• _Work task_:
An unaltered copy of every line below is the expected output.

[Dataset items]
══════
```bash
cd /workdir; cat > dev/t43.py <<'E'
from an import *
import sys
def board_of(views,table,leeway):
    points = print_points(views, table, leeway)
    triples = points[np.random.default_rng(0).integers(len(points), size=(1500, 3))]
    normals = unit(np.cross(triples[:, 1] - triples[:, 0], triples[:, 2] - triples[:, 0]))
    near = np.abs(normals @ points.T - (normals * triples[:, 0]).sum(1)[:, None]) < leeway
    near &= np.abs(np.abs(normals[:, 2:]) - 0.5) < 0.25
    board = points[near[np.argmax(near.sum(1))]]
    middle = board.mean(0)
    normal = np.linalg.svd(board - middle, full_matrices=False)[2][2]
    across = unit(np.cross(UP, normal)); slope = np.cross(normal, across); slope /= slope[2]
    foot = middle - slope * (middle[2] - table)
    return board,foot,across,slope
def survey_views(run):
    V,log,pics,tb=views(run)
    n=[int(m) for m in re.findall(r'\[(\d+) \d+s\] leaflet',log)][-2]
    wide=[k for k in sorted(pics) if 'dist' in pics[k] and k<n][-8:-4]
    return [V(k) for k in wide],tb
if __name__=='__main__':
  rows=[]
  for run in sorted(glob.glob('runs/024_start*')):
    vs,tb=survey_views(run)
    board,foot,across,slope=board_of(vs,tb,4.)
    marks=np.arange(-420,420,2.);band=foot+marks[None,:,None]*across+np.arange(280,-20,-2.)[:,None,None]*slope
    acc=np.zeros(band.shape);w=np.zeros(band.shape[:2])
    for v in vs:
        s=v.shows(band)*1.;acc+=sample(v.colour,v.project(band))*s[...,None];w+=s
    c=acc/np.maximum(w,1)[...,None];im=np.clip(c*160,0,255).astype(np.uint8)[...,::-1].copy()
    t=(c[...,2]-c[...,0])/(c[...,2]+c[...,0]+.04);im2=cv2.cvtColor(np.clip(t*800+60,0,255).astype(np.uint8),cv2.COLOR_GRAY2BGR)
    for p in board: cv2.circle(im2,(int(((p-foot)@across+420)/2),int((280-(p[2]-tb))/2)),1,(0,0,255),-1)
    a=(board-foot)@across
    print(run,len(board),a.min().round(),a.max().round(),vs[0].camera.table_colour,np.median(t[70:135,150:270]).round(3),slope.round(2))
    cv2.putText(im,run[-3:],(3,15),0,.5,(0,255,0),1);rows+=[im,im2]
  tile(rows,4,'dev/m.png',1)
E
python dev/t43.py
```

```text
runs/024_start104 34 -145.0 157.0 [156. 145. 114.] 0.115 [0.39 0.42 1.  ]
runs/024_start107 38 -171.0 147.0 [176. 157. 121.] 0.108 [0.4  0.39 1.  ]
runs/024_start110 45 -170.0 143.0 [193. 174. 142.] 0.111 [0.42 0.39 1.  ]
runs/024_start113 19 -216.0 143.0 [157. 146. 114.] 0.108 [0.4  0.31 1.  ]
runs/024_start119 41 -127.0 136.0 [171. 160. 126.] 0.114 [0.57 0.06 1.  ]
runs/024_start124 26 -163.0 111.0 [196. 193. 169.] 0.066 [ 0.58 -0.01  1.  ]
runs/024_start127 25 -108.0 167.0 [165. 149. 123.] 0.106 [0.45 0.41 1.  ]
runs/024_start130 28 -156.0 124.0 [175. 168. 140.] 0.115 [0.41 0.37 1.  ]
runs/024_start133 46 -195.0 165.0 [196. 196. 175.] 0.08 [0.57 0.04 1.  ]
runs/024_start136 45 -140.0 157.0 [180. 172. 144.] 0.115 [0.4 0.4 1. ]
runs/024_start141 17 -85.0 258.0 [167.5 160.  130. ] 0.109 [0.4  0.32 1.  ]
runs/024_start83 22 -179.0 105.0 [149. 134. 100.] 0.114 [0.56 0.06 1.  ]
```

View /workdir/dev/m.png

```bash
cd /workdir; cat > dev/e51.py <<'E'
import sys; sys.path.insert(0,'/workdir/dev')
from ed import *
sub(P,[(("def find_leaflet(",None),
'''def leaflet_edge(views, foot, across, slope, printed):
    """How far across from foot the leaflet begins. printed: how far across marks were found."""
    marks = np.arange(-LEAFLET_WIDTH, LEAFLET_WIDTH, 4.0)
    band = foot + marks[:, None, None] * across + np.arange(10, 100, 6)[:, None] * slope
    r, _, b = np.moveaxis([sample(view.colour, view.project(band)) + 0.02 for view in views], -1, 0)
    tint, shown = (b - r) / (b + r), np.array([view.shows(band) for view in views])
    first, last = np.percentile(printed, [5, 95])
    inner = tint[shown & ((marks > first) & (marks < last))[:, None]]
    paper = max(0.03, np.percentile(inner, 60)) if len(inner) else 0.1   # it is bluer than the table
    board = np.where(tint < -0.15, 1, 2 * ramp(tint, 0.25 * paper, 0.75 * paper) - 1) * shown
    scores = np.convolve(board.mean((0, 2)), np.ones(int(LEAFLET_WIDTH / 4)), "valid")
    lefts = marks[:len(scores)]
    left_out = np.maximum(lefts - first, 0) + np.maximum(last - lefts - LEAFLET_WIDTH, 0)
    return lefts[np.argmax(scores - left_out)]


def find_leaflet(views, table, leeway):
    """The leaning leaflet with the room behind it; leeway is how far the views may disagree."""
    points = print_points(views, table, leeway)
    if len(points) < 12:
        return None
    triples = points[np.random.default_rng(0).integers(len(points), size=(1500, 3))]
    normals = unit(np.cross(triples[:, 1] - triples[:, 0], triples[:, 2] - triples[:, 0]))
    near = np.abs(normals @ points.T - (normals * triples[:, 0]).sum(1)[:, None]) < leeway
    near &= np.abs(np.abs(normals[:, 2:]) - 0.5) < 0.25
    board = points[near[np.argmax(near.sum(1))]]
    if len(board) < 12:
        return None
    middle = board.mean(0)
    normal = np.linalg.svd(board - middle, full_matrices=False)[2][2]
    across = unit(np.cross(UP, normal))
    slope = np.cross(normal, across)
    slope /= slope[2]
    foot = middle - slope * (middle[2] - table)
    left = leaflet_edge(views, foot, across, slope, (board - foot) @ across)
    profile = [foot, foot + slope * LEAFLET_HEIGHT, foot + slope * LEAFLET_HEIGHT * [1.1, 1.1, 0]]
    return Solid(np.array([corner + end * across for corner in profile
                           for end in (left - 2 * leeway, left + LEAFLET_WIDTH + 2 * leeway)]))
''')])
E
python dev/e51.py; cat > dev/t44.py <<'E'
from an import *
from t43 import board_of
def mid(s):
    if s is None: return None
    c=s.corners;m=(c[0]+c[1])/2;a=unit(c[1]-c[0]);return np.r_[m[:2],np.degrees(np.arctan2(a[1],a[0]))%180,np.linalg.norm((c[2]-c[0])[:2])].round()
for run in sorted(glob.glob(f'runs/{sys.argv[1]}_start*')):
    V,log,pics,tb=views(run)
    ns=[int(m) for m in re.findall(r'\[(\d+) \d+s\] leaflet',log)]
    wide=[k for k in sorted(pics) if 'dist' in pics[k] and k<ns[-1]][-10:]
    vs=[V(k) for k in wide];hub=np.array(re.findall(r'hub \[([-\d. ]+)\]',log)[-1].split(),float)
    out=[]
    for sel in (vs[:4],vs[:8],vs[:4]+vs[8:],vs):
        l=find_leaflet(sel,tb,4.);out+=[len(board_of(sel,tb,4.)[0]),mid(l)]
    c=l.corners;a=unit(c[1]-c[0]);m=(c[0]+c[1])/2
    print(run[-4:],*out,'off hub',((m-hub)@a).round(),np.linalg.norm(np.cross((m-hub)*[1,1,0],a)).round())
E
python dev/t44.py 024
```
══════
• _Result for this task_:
```bash
cd /workdir; cat > dev/t43.py <<'E'
from an import *
import sys
def board_of(views,table,leeway):
    points = print_points(views, table, leeway)
    triples = points[np.random.default_rng(0).integers(len(points), size=(1500, 3))]
    normals = unit(np.cross(triples[:, 1] - triples[:, 0], triples[:, 2] - triples[:, 0]))
    near = np.abs(normals @ points.T - (normals * triples[:, 0]).sum(1)[:, None]) < leeway
    near &= np.abs(np.abs(normals[:, 2:]) - 0.5) < 0.25
    board = points[near[np.argmax(near.sum(1))]]
    middle = board.mean(0)
    normal = np.linalg.svd(board - middle, full_matrices=False)[2][2]
    across = unit(np.cross(UP, normal)); slope = np.cross(normal, across); slope /= slope[2]
    foot = middle - slope * (middle[2] - table)
    return board,foot,across,slope
def survey_views(run):
    V,log,pics,tb=views(run)
    n=[int(m) for m in re.findall(r'\[(\d+) \d+s\] leaflet',log)][-2]
    wide=[k for k in sorted(pics) if 'dist' in pics[k] and k<n][-8:-4]
    return [V(k) for k in wide],tb
if __name__=='__main__':
  rows=[]
  for run in sorted(glob.glob('runs/024_start*')):
    vs,tb=survey_views(run)
    board,foot,across,slope=board_of(vs,tb,4.)
    marks=np.arange(-420,420,2.);band=foot+marks[None,:,None]*across+np.arange(280,-20,-2.)[:,None,None]*slope
    acc=np.zeros(band.shape);w=np.zeros(band.shape[:2])
    for v in vs:
        s=v.shows(band)*1.;acc+=sample(v.colour,v.project(band))*s[...,None];w+=s
    c=acc/np.maximum(w,1)[...,None];im=np.clip(c*160,0,255).astype(np.uint8)[...,::-1].copy()
    t=(c[...,2]-c[...,0])/(c[...,2]+c[...,0]+.04);im2=cv2.cvtColor(np.clip(t*800+60,0,255).astype(np.uint8),cv2.COLOR_GRAY2BGR)
    for p in board: cv2.circle(im2,(int(((p-foot)@across+420)/2),int((280-(p[2]-tb))/2)),1,(0,0,255),-1)
    a=(board-foot)@across
    print(run,len(board),a.min().round(),a.max().round(),vs[0].camera.table_colour,np.median(t[70:135,150:270]).round(3),slope.round(2))
    cv2.putText(im,run[-3:],(3,15),0,.5,(0,255,0),1);rows+=[im,im2]
  tile(rows,4,'dev/m.png',1)
E
python dev/t43.py
```

```text
runs/024_start104 34 -145.0 157.0 [156. 145. 114.] 0.115 [0.39 0.42 1.  ]
runs/024_start107 38 -171.0 147.0 [176. 157. 121.] 0.108 [0.4  0.39 1.  ]
runs/024_start110 45 -170.0 143.0 [193. 174. 142.] 0.111 [0.42 0.39 1.  ]
runs/024_start113 19 -216.0 143.0 [157. 146. 114.] 0.108 [0.4  0.31 1.  ]
runs/024_start119 41 -127.0 136.0 [171. 160. 126.] 0.114 [0.57 0.06 1.  ]
runs/024_start124 26 -163.0 111.0 [196. 193. 169.] 0.066 [ 0.58 -0.01  1.  ]
runs/024_start127 25 -108.0 167.0 [165. 149. 123.] 0.106 [0.45 0.41 1.  ]
runs/024_start130 28 -156.0 124.0 [175. 168. 140.] 0.115 [0.41 0.37 1.  ]
runs/024_start133 46 -195.0 165.0 [196. 196. 175.] 0.08 [0.57 0.04 1.  ]
runs/024_start136 45 -140.0 157.0 [180. 172. 144.] 0.115 [0.4 0.4 1. ]
runs/024_start141 17 -85.0 258.0 [167.5 160.  130. ] 0.109 [0.4  0.32 1.  ]
runs/024_start83 22 -179.0 105.0 [149. 134. 100.] 0.114 [0.56 0.06 1.  ]
```

View /workdir/dev/m.png

```bash
cd /workdir; cat > dev/e51.py <<'E'
import sys; sys.path.insert(0,'/workdir/dev')
from ed import *
sub(P,[(("def find_leaflet(",None),
'''def leaflet_edge(views, foot, across, slope, printed):
    """How far across from foot the leaflet begins. printed: how far across marks were found."""
    marks = np.arange(-LEAFLET_WIDTH, LEAFLET_WIDTH, 4.0)
    band = foot + marks[:, None, None] * across + np.arange(10, 100, 6)[:, None] * slope
    r, _, b = np.moveaxis([sample(view.colour, view.project(band)) + 0.02 for view in views], -1, 0)
    tint, shown = (b - r) / (b + r), np.array([view.shows(band) for view in views])
    first, last = np.percentile(printed, [5, 95])
    inner = tint[shown & ((marks > first) & (marks < last))[:, None]]
    paper = max(0.03, np.percentile(inner, 60)) if len(inner) else 0.1   # it is bluer than the table
    board = np.where(tint < -0.15, 1, 2 * ramp(tint, 0.25 * paper, 0.75 * paper) - 1) * shown
    scores = np.convolve(board.mean((0, 2)), np.ones(int(LEAFLET_WIDTH / 4)), "valid")
    lefts = marks[:len(scores)]
    left_out = np.maximum(lefts - first, 0) + np.maximum(last - lefts - LEAFLET_WIDTH, 0)
    return lefts[np.argmax(scores - left_out)]


def find_leaflet(views, table, leeway):
    """The leaning leaflet with the room behind it; leeway is how far the views may disagree."""
    points = print_points(views, table, leeway)
    if len(points) < 12:
        return None
    triples = points[np.random.default_rng(0).integers(len(points), size=(1500, 3))]
    normals = unit(np.cross(triples[:, 1] - triples[:, 0], triples[:, 2] - triples[:, 0]))
    near = np.abs(normals @ points.T - (normals * triples[:, 0]).sum(1)[:, None]) < leeway
    near &= np.abs(np.abs(normals[:, 2:]) - 0.5) < 0.25
    board = points[near[np.argmax(near.sum(1))]]
    if len(board) < 12:
        return None
    middle = board.mean(0)
    normal = np.linalg.svd(board - middle, full_matrices=False)[2][2]
    across = unit(np.cross(UP, normal))
    slope = np.cross(normal, across)
    slope /= slope[2]
    foot = middle - slope * (middle[2] - table)
    left = leaflet_edge(views, foot, across, slope, (board - foot) @ across)
    profile = [foot, foot + slope * LEAFLET_HEIGHT, foot + slope * LEAFLET_HEIGHT * [1.1, 1.1, 0]]
    return Solid(np.array([corner + end * across for corner in profile
                           for end in (left - 2 * leeway, left + LEAFLET_WIDTH + 2 * leeway)]))
''')])
E
python dev/e51.py; cat > dev/t44.py <<'E'
from an import *
from t43 import board_of
def mid(s):
    if s is None: return None
    c=s.corners;m=(c[0]+c[1])/2;a=unit(c[1]-c[0]);return np.r_[m[:2],np.degrees(np.arctan2(a[1],a[0]))%180,np.linalg.norm((c[2]-c[0])[:2])].round()
for run in sorted(glob.glob(f'runs/{sys.argv[1]}_start*')):
    V,log,pics,tb=views(run)
    ns=[int(m) for m in re.findall(r'\[(\d+) \d+s\] leaflet',log)]
    wide=[k for k in sorted(pics) if 'dist' in pics[k] and k<ns[-1]][-10:]
    vs=[V(k) for k in wide];hub=np.array(re.findall(r'hub \[([-\d. ]+)\]',log)[-1].split(),float)
    out=[]
    for sel in (vs[:4],vs[:8],vs[:4]+vs[8:],vs):
        l=find_leaflet(sel,tb,4.);out+=[len(board_of(sel,tb,4.)[0]),mid(l)]
    c=l.corners;a=unit(c[1]-c[0]);m=(c[0]+c[1])/2
    print(run[-4:],*out,'off hub',((m-hub)@a).round(),np.linalg.norm(np.cross((m-hub)*[1,1,0],a)).round())
E
python dev/t44.py 024
```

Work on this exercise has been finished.